Shabat winds up his declaration with the stunning admission that former WV Dan Stammen is poised to return.
On or about February 26, 2021, Dan Stammen, a former President of WV, hosted a Zoom name with numerous Seacret and WV gross sales representatives.
On this name, a recording of which I’ve seen, Stammen made quite a few disparaging feedback about Seacret and presaged the precise litigation that WV filed in opposition to Seacret per week later.

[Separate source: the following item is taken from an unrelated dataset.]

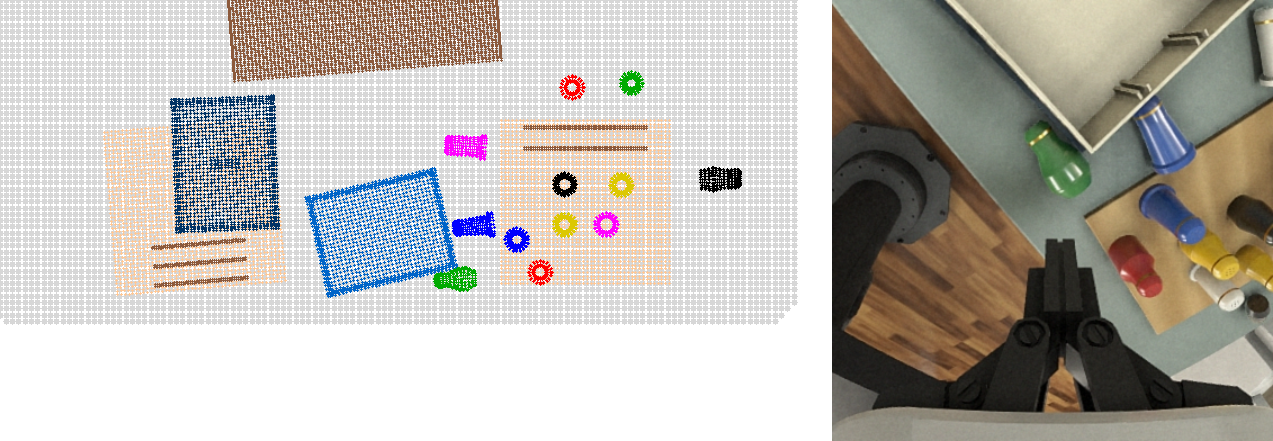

Stammen additionally informed the attendees that he was coming again to WV as CEO and that he had a deal to take the corporate out of chapter.
When requested who can be staying at WV in reference to this deal, Stammen replied that Michael Poates, Eric Haynes and Paul Jenkins would run the enterprise.
Noticeably absent from that checklist is Wayne Nugent. Did Poates lastly get Nugent to again off, with or with out the specter of a felony referral?
On the time of publication I haven’t heard something out of WorldVentures signalling Nugent’s departure or Dan Stammen’s govt return.
Stammen is a co-owner of Spherature Investments, WorldVentures’ dad or mum firm.
As per public chapter filings, as of December 2020 WorldVentures owed Stammen $1.7 million {dollars}.
The court docket has but to subject a ruling on WorldVentures’ movement for a preliminary injunction in opposition to Eddie Head.
Individually, WorldVentures has additionally filed go well with in opposition to Seacret Direct.
Replace twenty eighth March 2021 – Izhak Shabat’s declaration is certainly one of 5 in help of Eddie Head.
I’ve gone over claims made in all 5 declarations in a separate article.
Replace 14th April 2021 – WorldVentures has secured a preliminary injunction in opposition to Eddie Head.